John Ferguson Smart's similar to-the-point tutorial, Web Services Made Easy with JAX-WS 2.0 on java.net, provides a complete Web service example using the reference implementation of JAX-WS 2.0:
JAX-WS (formerly JAX-RPC) is Sun's answer to the question of how to develop web services easily in Java. JAX-WS 2.0 provides a library of annotations and a toolkit of Ant tasks and command-line utilities that hide the complexity of the underlying XML message protocol. This new release supports different protocols such as SOAP 1.1, SOAP 1.2, and REST, and uses JAXB 2.0, also new to Java EE 5, for XML data binding.

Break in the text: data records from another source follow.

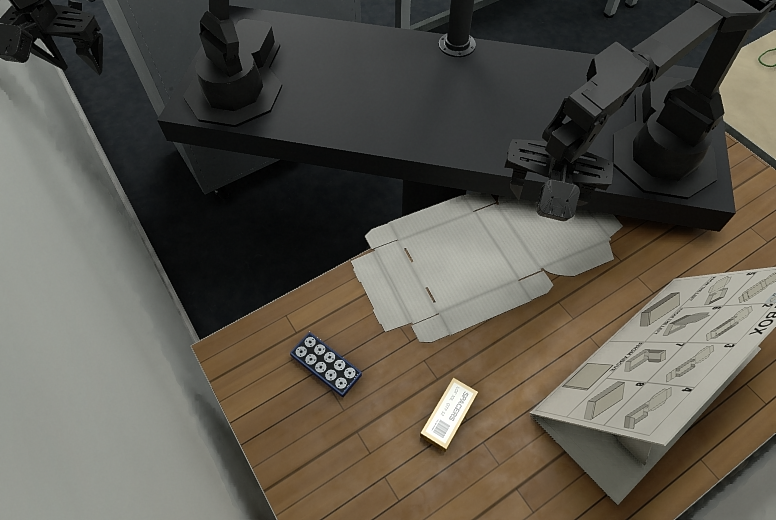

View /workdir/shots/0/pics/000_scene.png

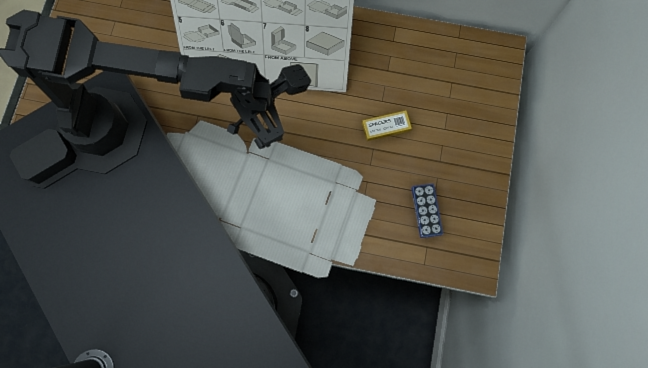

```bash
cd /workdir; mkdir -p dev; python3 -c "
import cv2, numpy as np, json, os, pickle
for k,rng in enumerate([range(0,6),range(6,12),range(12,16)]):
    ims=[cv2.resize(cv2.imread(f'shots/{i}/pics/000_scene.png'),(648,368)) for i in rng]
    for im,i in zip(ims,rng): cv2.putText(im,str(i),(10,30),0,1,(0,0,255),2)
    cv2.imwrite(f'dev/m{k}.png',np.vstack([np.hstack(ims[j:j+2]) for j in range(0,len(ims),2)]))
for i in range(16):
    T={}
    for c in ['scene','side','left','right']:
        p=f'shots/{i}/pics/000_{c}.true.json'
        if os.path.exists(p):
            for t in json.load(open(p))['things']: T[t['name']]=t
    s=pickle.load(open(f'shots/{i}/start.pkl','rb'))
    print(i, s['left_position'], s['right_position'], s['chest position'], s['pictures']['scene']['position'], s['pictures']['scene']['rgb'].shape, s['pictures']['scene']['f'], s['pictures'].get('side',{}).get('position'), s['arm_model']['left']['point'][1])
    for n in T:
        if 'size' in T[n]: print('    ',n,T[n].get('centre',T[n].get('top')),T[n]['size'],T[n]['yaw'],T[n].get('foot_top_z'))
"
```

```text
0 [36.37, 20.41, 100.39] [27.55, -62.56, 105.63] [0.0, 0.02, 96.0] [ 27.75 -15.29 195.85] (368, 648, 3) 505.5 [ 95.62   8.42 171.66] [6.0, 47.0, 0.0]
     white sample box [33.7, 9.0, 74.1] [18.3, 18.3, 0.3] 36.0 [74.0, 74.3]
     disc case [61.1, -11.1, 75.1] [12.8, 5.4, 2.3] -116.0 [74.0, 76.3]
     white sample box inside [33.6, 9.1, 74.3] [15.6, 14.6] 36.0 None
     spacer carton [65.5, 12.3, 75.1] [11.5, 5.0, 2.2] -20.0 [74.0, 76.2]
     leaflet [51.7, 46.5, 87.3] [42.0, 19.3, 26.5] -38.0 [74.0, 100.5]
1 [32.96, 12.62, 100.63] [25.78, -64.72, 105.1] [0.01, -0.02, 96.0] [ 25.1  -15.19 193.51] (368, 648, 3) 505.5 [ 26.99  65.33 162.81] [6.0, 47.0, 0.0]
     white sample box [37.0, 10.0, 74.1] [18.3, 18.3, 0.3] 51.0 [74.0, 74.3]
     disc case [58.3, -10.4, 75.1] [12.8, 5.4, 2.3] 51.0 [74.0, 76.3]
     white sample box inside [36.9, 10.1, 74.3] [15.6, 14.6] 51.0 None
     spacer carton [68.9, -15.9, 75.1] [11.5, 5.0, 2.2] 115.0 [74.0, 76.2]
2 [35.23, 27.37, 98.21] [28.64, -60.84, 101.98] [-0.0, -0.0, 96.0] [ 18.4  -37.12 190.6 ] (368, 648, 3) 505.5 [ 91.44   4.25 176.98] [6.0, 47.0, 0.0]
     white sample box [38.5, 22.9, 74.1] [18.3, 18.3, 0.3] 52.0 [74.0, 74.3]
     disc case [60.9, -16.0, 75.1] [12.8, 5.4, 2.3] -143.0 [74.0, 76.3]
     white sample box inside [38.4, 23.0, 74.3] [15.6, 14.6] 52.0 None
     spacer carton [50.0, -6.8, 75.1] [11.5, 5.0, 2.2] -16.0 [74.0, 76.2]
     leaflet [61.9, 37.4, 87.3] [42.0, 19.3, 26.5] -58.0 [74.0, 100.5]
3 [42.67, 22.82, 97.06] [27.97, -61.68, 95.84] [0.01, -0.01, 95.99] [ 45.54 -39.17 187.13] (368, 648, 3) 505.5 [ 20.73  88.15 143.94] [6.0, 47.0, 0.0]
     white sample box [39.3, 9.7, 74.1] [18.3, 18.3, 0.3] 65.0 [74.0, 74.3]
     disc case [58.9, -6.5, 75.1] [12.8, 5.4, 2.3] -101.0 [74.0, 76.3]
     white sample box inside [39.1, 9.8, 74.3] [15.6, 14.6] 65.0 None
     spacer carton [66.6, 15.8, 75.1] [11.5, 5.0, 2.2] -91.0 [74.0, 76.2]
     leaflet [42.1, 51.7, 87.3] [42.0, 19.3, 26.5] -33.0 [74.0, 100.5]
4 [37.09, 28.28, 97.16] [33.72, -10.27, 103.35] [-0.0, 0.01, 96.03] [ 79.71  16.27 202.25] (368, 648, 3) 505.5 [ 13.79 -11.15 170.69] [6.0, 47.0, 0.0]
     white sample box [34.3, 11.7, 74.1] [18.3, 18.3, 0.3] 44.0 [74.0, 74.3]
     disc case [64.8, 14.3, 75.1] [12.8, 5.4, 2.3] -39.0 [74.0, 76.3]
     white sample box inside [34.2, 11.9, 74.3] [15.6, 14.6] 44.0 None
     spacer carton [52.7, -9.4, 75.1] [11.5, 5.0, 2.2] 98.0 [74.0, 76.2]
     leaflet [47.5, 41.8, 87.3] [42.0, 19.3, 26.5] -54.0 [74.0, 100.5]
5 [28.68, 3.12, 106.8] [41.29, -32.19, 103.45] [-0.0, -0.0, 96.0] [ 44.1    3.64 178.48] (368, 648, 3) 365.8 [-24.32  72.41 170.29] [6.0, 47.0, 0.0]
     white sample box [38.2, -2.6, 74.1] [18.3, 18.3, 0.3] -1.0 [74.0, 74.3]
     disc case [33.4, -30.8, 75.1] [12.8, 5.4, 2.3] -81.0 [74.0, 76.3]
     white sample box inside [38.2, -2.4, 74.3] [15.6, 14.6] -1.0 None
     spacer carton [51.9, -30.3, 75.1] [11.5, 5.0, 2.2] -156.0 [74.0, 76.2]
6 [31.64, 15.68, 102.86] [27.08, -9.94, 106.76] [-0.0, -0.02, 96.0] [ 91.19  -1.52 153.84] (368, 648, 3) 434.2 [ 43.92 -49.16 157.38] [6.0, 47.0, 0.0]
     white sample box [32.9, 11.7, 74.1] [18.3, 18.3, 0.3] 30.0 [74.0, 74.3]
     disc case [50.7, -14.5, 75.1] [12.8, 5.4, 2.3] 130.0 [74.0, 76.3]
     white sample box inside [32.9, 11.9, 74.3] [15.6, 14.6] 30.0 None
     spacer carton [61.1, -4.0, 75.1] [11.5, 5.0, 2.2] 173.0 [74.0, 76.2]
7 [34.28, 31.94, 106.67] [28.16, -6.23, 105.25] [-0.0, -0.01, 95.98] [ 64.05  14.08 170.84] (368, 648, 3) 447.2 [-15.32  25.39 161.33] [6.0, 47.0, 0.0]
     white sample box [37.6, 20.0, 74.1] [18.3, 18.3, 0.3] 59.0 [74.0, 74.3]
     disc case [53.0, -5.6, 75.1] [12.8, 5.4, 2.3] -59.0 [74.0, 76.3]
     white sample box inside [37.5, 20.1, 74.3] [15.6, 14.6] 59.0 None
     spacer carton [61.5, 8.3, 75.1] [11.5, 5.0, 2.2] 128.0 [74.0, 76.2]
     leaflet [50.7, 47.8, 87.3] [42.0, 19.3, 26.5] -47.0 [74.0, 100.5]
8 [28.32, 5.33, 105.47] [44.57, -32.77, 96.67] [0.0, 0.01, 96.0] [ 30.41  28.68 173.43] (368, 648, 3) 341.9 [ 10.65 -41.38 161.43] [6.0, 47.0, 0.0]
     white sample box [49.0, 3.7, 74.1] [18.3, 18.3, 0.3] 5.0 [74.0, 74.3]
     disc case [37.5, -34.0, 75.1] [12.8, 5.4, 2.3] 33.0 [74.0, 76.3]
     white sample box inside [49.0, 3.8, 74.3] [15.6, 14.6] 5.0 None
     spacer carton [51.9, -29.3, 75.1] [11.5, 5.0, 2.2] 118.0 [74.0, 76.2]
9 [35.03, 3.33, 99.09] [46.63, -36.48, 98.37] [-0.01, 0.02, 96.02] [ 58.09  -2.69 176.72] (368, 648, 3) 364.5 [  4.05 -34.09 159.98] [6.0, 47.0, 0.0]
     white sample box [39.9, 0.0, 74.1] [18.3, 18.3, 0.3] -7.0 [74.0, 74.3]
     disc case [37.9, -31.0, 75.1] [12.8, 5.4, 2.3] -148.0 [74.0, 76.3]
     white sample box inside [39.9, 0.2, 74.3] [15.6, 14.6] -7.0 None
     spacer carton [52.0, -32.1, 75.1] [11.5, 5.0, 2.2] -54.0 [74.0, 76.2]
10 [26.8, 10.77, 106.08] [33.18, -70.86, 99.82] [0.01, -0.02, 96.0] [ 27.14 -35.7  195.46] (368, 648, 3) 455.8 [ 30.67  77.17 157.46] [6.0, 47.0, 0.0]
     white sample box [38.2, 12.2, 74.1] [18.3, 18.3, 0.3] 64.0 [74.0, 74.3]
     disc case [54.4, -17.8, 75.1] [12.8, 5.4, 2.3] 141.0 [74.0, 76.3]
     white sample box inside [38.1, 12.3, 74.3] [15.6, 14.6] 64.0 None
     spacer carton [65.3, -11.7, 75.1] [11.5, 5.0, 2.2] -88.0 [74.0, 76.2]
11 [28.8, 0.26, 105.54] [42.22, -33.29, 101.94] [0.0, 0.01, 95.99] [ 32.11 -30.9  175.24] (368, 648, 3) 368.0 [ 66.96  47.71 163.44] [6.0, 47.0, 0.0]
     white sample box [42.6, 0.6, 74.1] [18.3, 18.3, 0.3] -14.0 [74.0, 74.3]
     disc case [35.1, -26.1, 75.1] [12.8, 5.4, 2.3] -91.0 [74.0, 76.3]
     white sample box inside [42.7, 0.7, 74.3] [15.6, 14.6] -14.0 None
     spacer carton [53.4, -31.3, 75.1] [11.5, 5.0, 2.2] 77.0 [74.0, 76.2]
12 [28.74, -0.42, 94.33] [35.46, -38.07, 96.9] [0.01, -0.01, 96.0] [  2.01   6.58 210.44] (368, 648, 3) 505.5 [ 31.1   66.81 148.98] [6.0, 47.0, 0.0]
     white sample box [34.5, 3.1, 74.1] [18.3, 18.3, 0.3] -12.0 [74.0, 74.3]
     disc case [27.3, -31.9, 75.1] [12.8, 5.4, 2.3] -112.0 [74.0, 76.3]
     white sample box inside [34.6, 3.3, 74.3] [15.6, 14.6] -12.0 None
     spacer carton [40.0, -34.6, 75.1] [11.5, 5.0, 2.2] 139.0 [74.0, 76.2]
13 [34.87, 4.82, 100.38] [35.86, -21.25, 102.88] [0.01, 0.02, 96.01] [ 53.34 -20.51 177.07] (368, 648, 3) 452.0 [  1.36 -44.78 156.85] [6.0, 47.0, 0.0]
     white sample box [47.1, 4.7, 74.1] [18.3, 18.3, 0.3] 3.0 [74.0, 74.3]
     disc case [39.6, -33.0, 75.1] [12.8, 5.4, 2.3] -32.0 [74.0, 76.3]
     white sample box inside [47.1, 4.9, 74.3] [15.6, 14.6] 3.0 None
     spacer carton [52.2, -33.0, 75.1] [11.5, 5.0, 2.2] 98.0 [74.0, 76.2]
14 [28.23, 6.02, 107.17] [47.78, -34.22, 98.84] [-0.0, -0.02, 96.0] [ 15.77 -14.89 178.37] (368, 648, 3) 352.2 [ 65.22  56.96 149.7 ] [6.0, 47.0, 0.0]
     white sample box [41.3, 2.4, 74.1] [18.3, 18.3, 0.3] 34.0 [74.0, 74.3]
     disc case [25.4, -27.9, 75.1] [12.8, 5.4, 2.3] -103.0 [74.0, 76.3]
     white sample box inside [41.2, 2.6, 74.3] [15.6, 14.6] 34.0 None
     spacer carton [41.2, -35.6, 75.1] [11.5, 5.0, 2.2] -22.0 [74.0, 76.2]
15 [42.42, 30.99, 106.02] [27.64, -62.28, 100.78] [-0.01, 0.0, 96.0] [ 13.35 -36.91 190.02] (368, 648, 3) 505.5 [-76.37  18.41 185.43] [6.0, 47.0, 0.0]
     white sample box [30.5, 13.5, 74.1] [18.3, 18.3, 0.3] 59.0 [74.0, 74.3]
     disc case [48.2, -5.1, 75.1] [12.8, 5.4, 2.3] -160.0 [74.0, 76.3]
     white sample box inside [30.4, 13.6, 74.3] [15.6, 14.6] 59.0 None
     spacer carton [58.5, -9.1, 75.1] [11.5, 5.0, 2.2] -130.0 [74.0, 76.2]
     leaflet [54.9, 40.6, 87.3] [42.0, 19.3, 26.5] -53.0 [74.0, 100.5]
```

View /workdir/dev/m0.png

When writing a JAX-WS 2.0 web service, the developer uses annotations to define methods either in an interface or directly in an implementation class (the interface can be automatically generated). On the client side, the web service client simply creates a proxy object, and then invokes methods on this proxy. Neither the server nor the client needs to generate or parse SOAP (or REST) messages; the JAX-WS 2.0 API takes care of these tedious low-level tasks.
While Web services have traditionally been associated with the overly-complex SOAP protocol, APIs such as JAX-WS 2.0, hide that protocol-level complexity. As these APIs become widely available in every Java EE 5 implementation, do you see yourself writing more Web services or Web service clients?